Versions
- Former seal, used from 1948 to 1975.
- Armiger: Vice President of the United States
- Adopted: 1975
- Crest: Behind and above the eagle a radiating glory or, on which appears an arc of thirteen cloud puffs gray, and a constellation of thirteen mullets gray
- Shield: Paleways of thirteen pieces argent and gules, a chief azure
- Supporters: An American eagle displayed holding in his dexter talon an olive branch proper and in his sinister a bundle of thirteen arrows gray, and in his beak a gray scroll inscribed E PLURIBUS UNUM sable
- Motto: E pluribus unum
- Use: On documents from the vice president to members of government, and as a symbol on vice presidential vehicles, podiums, and other places

= Seal of the vice president of the United States =

The seal of the vice president of the United States is used to mark correspondence from the U.S. vice president to other members of government, and is also used as a symbol of the vice presidency. The central design, directly based on the seal of the president of the United States (and indirectly on the Great Seal of the United States), is the official coat of arms of the U.S. vice presidency and also appears on the vice presidential flag.

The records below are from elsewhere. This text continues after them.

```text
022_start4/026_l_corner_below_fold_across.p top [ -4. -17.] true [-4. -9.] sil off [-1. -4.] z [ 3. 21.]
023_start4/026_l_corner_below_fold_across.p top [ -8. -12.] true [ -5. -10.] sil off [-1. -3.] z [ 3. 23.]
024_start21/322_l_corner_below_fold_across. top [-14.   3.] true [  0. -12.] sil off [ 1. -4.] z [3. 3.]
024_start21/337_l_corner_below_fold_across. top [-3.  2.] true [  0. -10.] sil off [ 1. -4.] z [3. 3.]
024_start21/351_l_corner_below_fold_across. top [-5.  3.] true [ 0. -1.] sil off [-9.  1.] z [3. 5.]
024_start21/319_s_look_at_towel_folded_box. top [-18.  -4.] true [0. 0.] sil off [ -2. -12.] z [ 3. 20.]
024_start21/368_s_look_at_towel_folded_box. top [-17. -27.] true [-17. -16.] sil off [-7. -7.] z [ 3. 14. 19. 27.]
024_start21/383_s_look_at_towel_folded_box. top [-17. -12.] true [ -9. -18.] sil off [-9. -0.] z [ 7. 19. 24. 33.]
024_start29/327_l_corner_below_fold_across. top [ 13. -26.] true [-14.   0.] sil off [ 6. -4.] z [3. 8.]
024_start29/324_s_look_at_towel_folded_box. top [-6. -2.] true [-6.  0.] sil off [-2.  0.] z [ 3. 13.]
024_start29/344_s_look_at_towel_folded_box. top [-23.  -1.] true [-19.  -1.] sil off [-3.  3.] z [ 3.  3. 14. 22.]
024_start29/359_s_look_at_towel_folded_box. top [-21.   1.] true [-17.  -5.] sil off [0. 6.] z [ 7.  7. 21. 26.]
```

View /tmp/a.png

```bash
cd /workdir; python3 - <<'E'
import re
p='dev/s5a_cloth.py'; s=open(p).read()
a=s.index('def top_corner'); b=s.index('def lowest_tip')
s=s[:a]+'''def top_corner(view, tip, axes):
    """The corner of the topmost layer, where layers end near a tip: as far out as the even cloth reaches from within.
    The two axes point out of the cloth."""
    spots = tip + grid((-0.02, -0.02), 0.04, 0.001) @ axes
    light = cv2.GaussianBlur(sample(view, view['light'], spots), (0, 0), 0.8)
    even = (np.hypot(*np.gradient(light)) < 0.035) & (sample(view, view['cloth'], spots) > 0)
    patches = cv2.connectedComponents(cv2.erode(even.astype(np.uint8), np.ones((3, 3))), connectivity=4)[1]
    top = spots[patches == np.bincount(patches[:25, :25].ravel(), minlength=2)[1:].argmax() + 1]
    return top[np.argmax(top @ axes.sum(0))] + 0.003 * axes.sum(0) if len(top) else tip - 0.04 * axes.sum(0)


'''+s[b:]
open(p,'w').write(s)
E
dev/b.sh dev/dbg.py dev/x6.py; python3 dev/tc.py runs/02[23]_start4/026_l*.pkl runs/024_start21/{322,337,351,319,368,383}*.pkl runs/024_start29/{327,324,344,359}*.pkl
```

There are virtually no records on early vice presidential seals, but there were versions in use as early as 1846 and almost certainly earlier as well. There was no official definition of a vice presidential seal until 1948, and today's version dates from 1975 when it was redesigned under President Ford.

==Design and symbolism==
The current seal is defined in Executive Order 11884, made by President Gerald Ford on October 7, 1975. It states:

The Coat of Arms of the Vice President of the United States shall be of the following design:
SHIELD: Paleways of thirteen pieces argent and gules, a chief azure; upon the breast of an American eagle displayed holding in his dexter talon an olive branch proper and in his sinister a bundle of thirteen arrows gray, and in his beak a gray scroll inscribed "E PLURIBUS UNUM" sable.
CREST: Behind and above the eagle a radiating glory or, on which appears an arc of thirteen cloud puffs gray, and a constellation of thirteen mullets gray.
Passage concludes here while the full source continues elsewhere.